September 5, 2016 Stephanie Skaff

 

For three years I’ve been driving my taxi and I do a damn fine job. My cab’s clean. Tuned up. I don’t mix in other people’s business. Just tell me where you’re going and I’ll get you there. If I wanted to, though, I could show off my instincts. I can tell a devil from an angel. I can tell a cheater from a queer and I can tell whether their wives know.

When opera man and his pudgy wife got out of my taxi without even a nod in my direction, tossing bills at me like I didn’t have eyes to look into, I couldn’t help myself but back into their kneecaps with my fender. I couldn’t help but do it again when I heard her scream, “My legs!”

I’d say it happened faster than I could stop myself but that wouldn’t be the truth. I knew what I was doing and I enjoyed it. It felt right. I liked hearing her scream, feeling people banging on the car like they could stop me.

There was a torn dress and some broken bones. I didn’t kill them. I was entitled to roll some Bull Durham after the fact. I can smoke and explain myself at the same time. Damned if that police officer didn’t whip the cigarette out of my hands, though, and cuff me before I had a moment to speak up.

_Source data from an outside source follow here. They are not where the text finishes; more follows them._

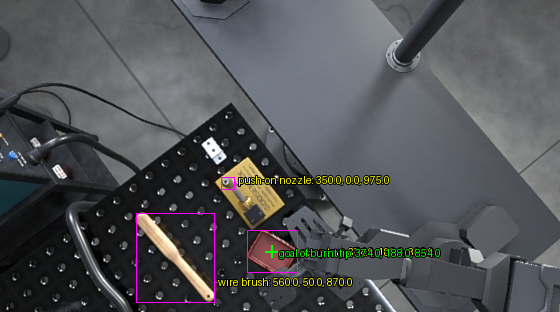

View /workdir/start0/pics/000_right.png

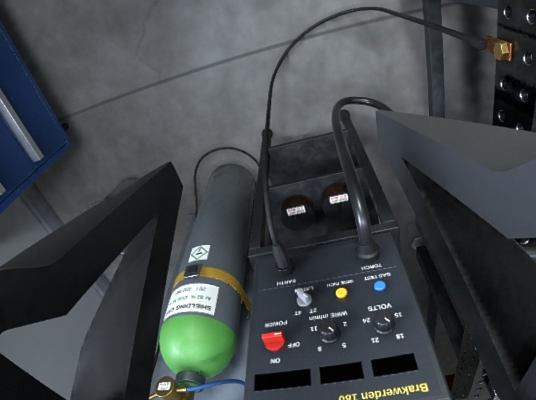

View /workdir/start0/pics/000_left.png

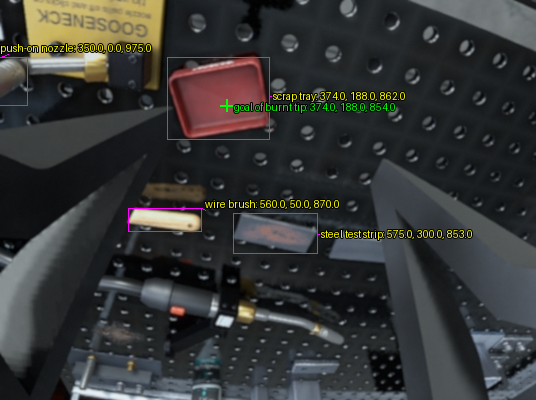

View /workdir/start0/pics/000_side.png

Even an honest man gets pushed too far and it ain’t his fault or the fault of his mother. There’s always someone doing the pushing – they’re the ones to blame. I never should’ve looked around at the crowd when the cops pushed me into the black and white. Ladies holding their fat hands up to their mouths, Marshall Fields bags hitting their chests. Mothers shielding their kids’ eyes so they wouldn’t see my face. I wish I hadn’t looked because it makes me wonder if I am what everyone thinks I am.

I want to die where nobody can see me. In the woods with a bullet in my brain. Wouldn’t that be o-kay? Wouldn’t that be the goddamn truth? Ned “Junior Mint” Diamond, he’s a drop-kicked baby, an imbecile. Everybody laughs when they see me but nobody shakes my hand because they might catch a whiff of me and wouldn’t they regret that? Wouldn’t they regret to touch the palm of such an idiot like me?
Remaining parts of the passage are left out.